News Release

Persistence of High Covid Death Rates in Older Americans


One month into the rollout of the new bivalent booster shots––which protect against the original strain of the virus as well as two Omicron variants––only four percent of Americans have received the updated boosters. President Biden said “the pandemic is over” on national television last month. But epidemiologist Jennifer Nuzzo says that his second comment––“we still have a Covid problem”––didn’t get the same type of airtime. Nuzzo worries that Americans may only have heard the first part of Biden’s comment and are left “not understanding that they still need boosters and could benefit from them.” 

Nuzzo spoke to the Institute for Public Accuracy about how waning immunity and low booster uptake have led to a situation in which Americans over the age of 65 are still quite vulnerable to severe illness and death from Covid-19 infections.

JENNIFER NUZZO;, @JenniferNuzzo
    Nuzzo is a professor of epidemiology and director of the Pandemic Center at Brown University School of Public Health. 

Although we are still lacking “concrete data on the breakdown” of Americans who have received the newest boosters, we do know some “big themes. We still have upwards of 300 deaths per day,” Nuzzo said, “and when you look at who makes up those statistics, the majority of deaths are in people over the age of 65––and increasingly, over the age of 75. Age has always been the biggest risk factor. But over the course of the pandemic, deaths have increasingly been within that group of people over the age of 75.” That shows us what we need to do, Nuzzo said, “to address these unacceptable high numbers of deaths.” 

She added: “America is under-boosted. When I last looked at the data, 30 percent of people over the age of 65 hadn’t gotten a third dose of the vaccine, and 60 percent hadn’t gotten a fourth dose. By and large, this group is vaccinated––but why aren’t they getting up-to-date boosters? If they’ve received the third but not the fourth shot, it could have been more than a year since their last vaccine. I’m particularly worried about people over the age of 65; we need to get these folks boosted. If nothing else, we need to get people over the age of 65 up to date.” 

Nuzzo said there are several reasons booster uptake may still be low. There may be a shortage of vaccines; “there are spot shortages of the Moderna vaccine, which may be particularly effective because it has a higher concentration of mRNA than the Pfizer vaccine does. Anecdotally, I’ve also heard that some elderly people don’t think it’s needed. I have friends who are lamenting that their parents haven’t gotten boosted. Some elderly folks may also be worried about being alone after getting boosted, if they develop symptoms.” 

Besides boosting, Nuzzo says that we need to increase testing. “Even with the bivalent booster, I suspect people will still get infected,” she said. “But if they’re not feeling well, they need to get tested. That way they can start Paxlovid early, which can keep them out of the hospital. But that needs to be done early on in illness––you can’t wait it out or wave off early cold symptoms. Right now, unfortunately, people coming to the hospital may be getting tested for the very first time.” 

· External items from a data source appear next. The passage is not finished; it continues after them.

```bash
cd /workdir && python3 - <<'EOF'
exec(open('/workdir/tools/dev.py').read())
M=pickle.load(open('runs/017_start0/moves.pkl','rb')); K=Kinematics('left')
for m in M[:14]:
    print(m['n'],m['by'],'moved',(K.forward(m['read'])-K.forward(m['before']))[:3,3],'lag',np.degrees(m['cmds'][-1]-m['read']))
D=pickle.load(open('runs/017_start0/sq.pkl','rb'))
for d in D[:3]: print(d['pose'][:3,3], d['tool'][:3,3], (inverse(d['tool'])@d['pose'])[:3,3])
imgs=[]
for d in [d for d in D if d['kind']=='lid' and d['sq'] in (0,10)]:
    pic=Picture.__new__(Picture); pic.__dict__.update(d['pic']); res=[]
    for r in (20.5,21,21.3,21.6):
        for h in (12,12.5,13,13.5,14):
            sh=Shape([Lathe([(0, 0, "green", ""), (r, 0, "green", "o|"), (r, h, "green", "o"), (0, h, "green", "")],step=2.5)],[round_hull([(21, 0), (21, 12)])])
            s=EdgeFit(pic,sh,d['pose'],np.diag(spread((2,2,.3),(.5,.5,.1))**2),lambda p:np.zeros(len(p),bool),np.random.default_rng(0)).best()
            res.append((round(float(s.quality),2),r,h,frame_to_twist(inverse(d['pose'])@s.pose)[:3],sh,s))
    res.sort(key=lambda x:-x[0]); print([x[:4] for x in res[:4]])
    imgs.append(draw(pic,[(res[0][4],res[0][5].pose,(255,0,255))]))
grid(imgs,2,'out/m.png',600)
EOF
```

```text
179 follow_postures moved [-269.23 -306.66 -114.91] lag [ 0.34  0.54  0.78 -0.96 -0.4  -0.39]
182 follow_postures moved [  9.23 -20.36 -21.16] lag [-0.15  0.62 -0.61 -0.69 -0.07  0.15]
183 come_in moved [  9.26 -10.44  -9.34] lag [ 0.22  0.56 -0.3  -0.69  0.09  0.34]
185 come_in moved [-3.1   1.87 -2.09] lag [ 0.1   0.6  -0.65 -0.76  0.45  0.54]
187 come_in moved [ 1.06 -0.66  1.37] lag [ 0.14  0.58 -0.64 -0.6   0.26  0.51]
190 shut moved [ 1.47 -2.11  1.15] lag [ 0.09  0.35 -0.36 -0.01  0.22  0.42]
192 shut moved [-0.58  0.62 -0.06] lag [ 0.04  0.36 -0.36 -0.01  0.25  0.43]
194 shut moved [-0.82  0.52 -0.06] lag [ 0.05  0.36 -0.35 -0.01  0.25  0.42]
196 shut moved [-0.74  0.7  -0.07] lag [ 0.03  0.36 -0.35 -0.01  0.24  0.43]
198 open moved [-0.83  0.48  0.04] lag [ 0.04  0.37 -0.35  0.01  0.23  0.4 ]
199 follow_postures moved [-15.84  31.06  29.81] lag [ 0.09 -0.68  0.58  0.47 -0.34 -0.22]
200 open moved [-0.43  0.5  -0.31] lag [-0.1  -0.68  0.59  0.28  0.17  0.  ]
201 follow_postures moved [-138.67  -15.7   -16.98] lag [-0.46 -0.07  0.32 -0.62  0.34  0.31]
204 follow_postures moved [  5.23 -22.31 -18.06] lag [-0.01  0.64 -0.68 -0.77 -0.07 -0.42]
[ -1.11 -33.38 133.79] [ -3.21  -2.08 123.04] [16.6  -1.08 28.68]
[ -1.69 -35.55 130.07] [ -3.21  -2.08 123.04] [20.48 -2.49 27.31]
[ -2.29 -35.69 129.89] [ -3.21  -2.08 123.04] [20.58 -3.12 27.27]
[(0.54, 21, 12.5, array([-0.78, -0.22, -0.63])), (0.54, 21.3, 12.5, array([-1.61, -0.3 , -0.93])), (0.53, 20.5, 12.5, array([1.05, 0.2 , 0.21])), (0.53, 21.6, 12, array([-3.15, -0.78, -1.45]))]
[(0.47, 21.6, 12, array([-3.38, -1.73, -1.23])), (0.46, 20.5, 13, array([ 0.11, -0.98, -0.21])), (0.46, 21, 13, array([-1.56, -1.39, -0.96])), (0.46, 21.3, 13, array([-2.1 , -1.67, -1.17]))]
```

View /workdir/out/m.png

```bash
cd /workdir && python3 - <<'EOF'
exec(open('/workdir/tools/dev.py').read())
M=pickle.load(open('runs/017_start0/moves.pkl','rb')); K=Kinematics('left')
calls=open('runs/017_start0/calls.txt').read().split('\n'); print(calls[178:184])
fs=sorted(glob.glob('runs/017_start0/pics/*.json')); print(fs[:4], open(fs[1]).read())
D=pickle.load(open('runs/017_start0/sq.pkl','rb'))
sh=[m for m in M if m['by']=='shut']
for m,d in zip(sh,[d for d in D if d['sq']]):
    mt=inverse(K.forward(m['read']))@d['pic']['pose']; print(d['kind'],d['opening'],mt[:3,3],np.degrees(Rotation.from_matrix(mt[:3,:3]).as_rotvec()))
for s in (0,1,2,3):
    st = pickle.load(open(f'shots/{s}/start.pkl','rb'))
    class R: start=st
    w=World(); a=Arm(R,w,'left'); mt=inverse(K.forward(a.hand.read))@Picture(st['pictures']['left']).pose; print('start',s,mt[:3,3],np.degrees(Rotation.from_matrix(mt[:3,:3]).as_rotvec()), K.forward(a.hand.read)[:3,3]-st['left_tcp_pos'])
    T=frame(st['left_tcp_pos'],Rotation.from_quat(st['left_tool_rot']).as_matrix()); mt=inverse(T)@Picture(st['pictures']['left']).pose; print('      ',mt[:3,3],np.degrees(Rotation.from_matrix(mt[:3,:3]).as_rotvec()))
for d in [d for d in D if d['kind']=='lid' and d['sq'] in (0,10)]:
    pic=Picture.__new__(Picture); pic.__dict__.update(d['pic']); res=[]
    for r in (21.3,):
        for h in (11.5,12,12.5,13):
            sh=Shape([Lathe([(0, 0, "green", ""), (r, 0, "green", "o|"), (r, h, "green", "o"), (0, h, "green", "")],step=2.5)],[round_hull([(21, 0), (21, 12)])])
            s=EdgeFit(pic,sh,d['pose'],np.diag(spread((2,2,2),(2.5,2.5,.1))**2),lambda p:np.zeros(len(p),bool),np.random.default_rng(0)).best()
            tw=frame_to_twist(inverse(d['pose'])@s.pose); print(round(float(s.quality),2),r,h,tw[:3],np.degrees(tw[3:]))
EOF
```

Since the start of 2022, testing has also increasingly been done at home. Nuzzo is concerned that not everyone can afford at-home tests. Further, it’s possible that when an older person is sick, they won’t want to or be able to “drive to CVS and then get tested… and even then, test-to-treat pharmacies,” which can immediately prescribe Paxlovid to those eligible, “aren’t available in every community.” Nuzzo insists that “everyone at risk needs a Paxlovid Plan.” Paxlovid use is lower in the highest age group than it is in younger groups. “We see an under-prescribing of Paxlovid that unfortunately may include people who are at highest risk of severe illness.” 

Some of that underprescribing, Nuzzo suggests, may be due to logistics, such as obtaining prescriptions. But Nuzzo has also heard from clinical colleagues that doctors are worried about Paxlovid rebound (where those treated with the antiviral have Covid symptoms that recur after they complete the course of the medication). “For less high risk patients,” she said “rebound is a real consideration. But for older or elderly adults, the risk of severe illness is the highest priority––and there’s a compelling case for using Paxlovid for avoiding severe illness.” Other doctors may be concerned about interactions between Paxlovid and other drugs that patients are taking. But Nuzzo said patients can oftentimes negotiate, or take a pause on their other medications, to accommodate Paxlovid in their regimen.

Nuzzo was pleased that the White House has recently announced it will be working with nursing homes, which are still “a place of concern. Twenty percent of deaths are still coming out of long-term care facilities. Those are high-risk patients with high-risk exposures.” On her to-do list, she said, is to take care of nursing homes and senior living establishments. 

“We have tools to keep older Americans out of the hospital––but we’re underutilizing them.”